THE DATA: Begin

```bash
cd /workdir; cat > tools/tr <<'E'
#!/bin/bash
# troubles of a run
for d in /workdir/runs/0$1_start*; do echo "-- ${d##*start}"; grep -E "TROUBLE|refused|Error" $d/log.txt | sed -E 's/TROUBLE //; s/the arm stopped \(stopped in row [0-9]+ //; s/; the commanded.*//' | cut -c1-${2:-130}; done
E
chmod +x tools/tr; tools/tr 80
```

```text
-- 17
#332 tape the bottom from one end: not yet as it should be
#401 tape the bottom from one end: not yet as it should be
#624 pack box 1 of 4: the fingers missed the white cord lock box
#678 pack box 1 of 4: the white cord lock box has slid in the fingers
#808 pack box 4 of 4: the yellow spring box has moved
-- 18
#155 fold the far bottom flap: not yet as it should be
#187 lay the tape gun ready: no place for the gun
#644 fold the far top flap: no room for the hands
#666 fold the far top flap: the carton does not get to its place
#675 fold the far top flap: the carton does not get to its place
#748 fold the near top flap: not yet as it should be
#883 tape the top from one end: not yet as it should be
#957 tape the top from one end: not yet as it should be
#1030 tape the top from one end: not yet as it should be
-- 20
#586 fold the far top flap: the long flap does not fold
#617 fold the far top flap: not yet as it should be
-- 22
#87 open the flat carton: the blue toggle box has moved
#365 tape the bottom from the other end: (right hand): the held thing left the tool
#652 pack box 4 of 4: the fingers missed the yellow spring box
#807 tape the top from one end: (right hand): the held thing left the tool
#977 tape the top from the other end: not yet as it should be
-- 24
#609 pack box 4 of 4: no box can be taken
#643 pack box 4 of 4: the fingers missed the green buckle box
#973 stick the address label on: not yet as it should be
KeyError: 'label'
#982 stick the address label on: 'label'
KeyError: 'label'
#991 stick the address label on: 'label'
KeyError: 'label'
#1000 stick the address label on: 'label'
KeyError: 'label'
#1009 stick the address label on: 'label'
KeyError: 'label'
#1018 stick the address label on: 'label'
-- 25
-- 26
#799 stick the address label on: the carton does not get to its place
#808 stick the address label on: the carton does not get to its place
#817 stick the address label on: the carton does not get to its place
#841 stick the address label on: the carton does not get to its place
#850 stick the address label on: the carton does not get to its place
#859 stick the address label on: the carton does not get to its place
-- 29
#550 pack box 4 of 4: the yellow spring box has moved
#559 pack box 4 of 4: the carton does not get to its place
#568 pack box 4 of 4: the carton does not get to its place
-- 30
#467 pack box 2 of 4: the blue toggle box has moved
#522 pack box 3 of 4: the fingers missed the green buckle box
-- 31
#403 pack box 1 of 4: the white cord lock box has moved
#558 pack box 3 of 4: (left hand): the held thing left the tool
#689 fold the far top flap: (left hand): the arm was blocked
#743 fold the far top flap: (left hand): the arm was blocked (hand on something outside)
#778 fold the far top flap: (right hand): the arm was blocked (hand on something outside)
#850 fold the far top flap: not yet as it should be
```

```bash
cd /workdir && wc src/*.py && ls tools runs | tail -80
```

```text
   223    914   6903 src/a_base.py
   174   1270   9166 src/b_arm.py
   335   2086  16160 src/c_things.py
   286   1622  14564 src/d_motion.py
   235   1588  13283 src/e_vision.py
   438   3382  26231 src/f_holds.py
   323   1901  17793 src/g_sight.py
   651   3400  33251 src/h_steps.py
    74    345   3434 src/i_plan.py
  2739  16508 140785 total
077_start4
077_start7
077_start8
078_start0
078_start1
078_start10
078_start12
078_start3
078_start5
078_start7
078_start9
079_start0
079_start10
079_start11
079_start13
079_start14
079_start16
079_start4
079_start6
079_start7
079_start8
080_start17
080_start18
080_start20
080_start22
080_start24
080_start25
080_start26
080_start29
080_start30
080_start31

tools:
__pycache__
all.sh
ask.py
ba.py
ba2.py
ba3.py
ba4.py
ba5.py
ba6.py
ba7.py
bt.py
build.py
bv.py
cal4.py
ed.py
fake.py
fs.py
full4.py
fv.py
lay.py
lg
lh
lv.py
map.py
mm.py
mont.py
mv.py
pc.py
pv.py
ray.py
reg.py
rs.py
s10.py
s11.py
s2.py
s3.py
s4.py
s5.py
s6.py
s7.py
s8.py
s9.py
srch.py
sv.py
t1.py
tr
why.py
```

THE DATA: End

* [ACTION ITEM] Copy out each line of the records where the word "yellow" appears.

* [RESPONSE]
#808 pack box 4 of 4: the yellow spring box has moved
#652 pack box 4 of 4: the fingers missed the yellow spring box
#550 pack box 4 of 4: the yellow spring box has moved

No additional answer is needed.